But, as one comes to expect from the world of Shyamalan, assumptions are made only to be proven incorrect, since nothing is ever what it would appear to be.

Word has come that another media conglomerate will deal with Shyamalan's next project. Disney's loss will turn out to be Time Warner's (NYSE:TWX) gain. According to an item in The Hollywood Reporter last week, the celebrated director will create a piece of cinema for Warner Bros. Pictures called Lady In The Water, which has something to do with a mythological marine entity that shows up in a swimming pool.

The first thing that comes to the mind of a Disney shareholder is the question of whether this is a good thing or a bad thing for the studio segment. After all, although Shyamalan didn't necessarily hit every ball out of the park each time he swung at the pitch, he represented as decent a risk/reward scenario as they come. It therefore comes as no surprise that I've read a few posts on the Internet that expressed concern over this event.

Honestly, this just isn't a big deal. I agree, it would be nice if Shyamalan could be involved in potentially adding some value to the studios, but the fact that he's batting for the other team (for now, at least) won't make much of a difference. Disney's movie slate will continue on, and I hope it will do well; it's so hard to predict the future of any project or set of projects that a departure can never be fully quantified anyway, so there's no use in worrying about it. Lady In The Water may be a huge hit or a huge flop; we'll just have to wait and see.

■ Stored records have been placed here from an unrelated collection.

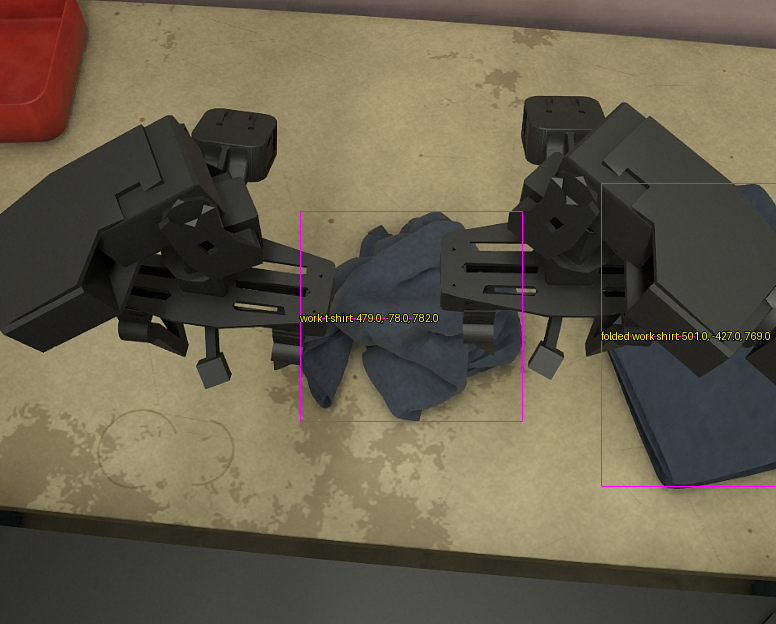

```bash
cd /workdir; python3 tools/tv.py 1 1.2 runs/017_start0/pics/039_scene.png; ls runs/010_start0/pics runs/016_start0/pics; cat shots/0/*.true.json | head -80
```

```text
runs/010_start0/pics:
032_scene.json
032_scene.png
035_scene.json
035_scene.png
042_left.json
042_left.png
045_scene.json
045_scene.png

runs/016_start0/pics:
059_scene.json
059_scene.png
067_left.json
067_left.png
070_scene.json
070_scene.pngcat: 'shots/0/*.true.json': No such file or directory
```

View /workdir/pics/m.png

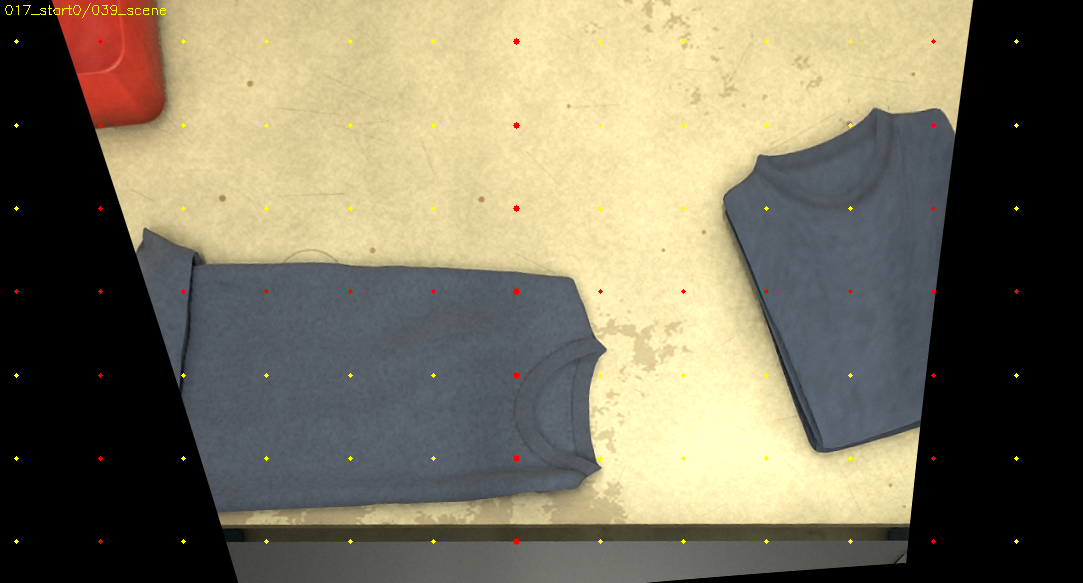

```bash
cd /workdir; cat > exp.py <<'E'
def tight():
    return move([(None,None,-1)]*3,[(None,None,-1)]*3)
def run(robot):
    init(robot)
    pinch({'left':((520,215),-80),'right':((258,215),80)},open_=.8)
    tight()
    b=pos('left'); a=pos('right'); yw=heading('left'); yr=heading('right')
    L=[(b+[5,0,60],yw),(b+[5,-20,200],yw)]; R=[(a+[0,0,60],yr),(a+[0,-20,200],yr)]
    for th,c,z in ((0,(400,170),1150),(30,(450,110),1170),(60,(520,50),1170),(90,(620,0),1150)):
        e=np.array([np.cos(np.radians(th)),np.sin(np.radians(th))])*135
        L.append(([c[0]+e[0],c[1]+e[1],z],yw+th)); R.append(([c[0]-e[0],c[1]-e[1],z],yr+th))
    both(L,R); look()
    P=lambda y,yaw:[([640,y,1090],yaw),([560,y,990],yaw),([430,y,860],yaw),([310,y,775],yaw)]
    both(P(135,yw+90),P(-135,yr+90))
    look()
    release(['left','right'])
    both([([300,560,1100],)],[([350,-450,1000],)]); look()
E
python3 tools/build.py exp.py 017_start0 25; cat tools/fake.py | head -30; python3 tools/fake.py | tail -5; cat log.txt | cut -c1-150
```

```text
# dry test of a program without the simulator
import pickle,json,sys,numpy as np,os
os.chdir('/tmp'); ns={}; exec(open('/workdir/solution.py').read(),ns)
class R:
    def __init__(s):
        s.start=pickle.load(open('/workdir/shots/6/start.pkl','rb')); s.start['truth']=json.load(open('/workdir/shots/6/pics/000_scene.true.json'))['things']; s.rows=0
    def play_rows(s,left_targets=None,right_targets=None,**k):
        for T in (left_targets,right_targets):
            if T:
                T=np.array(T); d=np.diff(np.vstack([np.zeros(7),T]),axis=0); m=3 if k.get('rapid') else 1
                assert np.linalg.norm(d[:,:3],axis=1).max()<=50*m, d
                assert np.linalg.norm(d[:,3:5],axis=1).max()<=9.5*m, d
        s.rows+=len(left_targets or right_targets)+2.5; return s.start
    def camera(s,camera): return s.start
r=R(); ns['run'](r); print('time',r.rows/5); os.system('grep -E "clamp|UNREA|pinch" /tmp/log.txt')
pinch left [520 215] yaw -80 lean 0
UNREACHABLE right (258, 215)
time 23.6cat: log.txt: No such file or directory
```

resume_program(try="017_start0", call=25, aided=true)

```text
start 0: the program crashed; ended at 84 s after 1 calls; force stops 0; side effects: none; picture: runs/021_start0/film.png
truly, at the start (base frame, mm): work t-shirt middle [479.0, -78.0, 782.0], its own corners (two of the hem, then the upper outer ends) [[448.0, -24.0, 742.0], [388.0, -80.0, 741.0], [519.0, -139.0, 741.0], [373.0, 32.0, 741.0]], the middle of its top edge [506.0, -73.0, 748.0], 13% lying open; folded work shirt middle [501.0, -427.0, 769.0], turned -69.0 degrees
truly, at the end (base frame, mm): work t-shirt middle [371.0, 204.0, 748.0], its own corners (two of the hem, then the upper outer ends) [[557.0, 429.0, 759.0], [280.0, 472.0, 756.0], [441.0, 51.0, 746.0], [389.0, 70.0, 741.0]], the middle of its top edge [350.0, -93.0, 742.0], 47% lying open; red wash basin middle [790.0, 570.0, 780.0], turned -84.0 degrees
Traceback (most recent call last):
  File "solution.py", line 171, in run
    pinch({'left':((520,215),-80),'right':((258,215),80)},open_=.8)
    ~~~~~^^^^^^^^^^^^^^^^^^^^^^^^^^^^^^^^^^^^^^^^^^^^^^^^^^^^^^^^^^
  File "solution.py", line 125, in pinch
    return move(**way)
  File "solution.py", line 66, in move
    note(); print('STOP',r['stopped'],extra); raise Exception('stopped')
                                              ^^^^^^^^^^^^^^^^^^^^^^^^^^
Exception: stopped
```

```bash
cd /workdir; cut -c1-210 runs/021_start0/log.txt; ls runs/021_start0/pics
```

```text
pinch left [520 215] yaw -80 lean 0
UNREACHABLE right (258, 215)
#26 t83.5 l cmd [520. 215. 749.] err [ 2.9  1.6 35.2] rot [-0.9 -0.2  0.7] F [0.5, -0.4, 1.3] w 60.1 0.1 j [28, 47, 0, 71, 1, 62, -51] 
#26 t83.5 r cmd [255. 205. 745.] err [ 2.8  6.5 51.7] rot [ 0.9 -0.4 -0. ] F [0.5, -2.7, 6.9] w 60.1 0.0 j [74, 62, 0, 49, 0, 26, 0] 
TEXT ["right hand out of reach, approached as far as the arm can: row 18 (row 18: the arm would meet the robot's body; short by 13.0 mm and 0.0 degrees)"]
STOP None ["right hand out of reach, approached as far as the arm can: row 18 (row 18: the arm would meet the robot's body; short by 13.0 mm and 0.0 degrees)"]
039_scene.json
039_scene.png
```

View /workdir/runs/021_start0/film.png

The bigger concern to me is in the underlying science driving the economic models of moviemaking. The profit-return scenario regarding celluloid has been a hot topic in Hollywood for a long time now; I hope that someday it isn't, because it will mean that the conundrum has finally been solved. It really is strange that an industry that rakes in so many millions of dollars in a multiple set of ancillary channels cannot structure deals that return most of the take back to shareholders. We'll get there someday (fingers, as always, crossed).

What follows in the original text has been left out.